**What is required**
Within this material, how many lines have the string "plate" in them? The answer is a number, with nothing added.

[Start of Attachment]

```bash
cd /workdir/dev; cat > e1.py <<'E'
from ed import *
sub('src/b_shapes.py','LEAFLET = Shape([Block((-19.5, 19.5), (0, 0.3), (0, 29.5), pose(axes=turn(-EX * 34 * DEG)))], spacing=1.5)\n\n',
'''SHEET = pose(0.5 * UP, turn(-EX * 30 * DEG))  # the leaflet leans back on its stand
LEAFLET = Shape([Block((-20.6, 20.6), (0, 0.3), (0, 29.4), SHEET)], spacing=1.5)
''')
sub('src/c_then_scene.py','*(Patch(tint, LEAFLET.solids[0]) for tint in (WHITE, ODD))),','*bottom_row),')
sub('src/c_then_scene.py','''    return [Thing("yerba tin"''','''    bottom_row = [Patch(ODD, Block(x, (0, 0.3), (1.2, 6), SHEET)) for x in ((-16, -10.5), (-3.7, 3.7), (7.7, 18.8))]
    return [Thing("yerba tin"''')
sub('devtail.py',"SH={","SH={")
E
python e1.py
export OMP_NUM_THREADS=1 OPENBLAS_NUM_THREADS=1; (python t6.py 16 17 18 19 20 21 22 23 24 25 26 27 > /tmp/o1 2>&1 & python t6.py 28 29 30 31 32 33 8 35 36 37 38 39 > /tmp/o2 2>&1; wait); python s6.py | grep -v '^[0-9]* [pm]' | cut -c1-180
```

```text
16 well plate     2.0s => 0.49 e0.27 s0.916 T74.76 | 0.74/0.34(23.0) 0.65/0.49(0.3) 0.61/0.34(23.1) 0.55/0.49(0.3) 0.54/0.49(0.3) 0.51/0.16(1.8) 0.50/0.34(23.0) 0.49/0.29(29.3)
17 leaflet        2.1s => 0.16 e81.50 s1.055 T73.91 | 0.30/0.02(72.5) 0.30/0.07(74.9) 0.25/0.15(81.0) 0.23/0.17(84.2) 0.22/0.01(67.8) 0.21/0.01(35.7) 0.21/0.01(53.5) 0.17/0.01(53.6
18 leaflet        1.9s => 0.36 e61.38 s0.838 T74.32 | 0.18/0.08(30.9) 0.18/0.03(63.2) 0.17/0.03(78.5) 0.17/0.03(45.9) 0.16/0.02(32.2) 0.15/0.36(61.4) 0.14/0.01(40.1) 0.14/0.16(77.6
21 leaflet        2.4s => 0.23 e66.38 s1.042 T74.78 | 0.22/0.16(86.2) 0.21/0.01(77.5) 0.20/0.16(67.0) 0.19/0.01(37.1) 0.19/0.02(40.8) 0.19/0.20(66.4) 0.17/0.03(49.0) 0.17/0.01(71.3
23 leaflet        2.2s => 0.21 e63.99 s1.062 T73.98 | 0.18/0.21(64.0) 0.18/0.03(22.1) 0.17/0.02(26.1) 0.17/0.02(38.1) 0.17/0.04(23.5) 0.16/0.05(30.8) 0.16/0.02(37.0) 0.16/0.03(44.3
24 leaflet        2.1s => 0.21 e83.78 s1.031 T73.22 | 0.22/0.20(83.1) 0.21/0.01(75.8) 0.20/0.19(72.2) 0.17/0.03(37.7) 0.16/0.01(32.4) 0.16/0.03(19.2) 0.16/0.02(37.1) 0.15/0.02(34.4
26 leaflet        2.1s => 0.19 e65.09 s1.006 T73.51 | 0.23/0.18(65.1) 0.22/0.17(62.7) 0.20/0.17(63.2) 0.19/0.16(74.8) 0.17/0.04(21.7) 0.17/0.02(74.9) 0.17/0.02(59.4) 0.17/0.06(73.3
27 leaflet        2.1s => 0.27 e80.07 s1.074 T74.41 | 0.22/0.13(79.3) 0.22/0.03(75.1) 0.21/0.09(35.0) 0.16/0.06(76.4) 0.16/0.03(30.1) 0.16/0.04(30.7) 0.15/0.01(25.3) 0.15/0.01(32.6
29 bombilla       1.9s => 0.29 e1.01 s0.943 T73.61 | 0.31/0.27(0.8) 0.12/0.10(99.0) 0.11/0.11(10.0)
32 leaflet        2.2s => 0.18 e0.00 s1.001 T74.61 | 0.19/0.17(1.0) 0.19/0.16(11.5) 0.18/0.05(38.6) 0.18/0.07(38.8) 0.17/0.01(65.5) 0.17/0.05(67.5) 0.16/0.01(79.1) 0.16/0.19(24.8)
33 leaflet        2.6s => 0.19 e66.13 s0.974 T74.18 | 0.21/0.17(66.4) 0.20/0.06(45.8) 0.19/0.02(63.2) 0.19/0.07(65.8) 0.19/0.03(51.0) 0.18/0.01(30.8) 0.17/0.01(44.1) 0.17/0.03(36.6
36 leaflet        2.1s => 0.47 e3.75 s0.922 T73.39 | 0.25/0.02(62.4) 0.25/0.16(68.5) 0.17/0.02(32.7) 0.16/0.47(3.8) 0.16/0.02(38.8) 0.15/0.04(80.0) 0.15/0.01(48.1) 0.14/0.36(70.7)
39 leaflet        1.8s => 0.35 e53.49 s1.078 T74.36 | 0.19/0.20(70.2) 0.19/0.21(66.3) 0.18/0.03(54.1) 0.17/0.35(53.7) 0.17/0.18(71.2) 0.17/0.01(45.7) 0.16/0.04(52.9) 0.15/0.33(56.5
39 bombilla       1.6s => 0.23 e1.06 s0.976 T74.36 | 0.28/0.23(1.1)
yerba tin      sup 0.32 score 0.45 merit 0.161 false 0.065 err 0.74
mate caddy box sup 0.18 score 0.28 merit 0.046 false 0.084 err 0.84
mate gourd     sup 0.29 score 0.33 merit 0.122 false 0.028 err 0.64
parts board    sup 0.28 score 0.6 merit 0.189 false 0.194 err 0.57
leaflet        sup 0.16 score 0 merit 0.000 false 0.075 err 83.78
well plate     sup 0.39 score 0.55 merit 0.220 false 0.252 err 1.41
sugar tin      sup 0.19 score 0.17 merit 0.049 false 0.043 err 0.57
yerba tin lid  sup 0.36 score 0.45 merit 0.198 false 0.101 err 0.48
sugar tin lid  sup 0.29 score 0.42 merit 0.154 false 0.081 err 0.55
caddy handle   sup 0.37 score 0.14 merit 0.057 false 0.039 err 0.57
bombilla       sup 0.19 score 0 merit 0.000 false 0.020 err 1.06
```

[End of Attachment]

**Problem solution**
2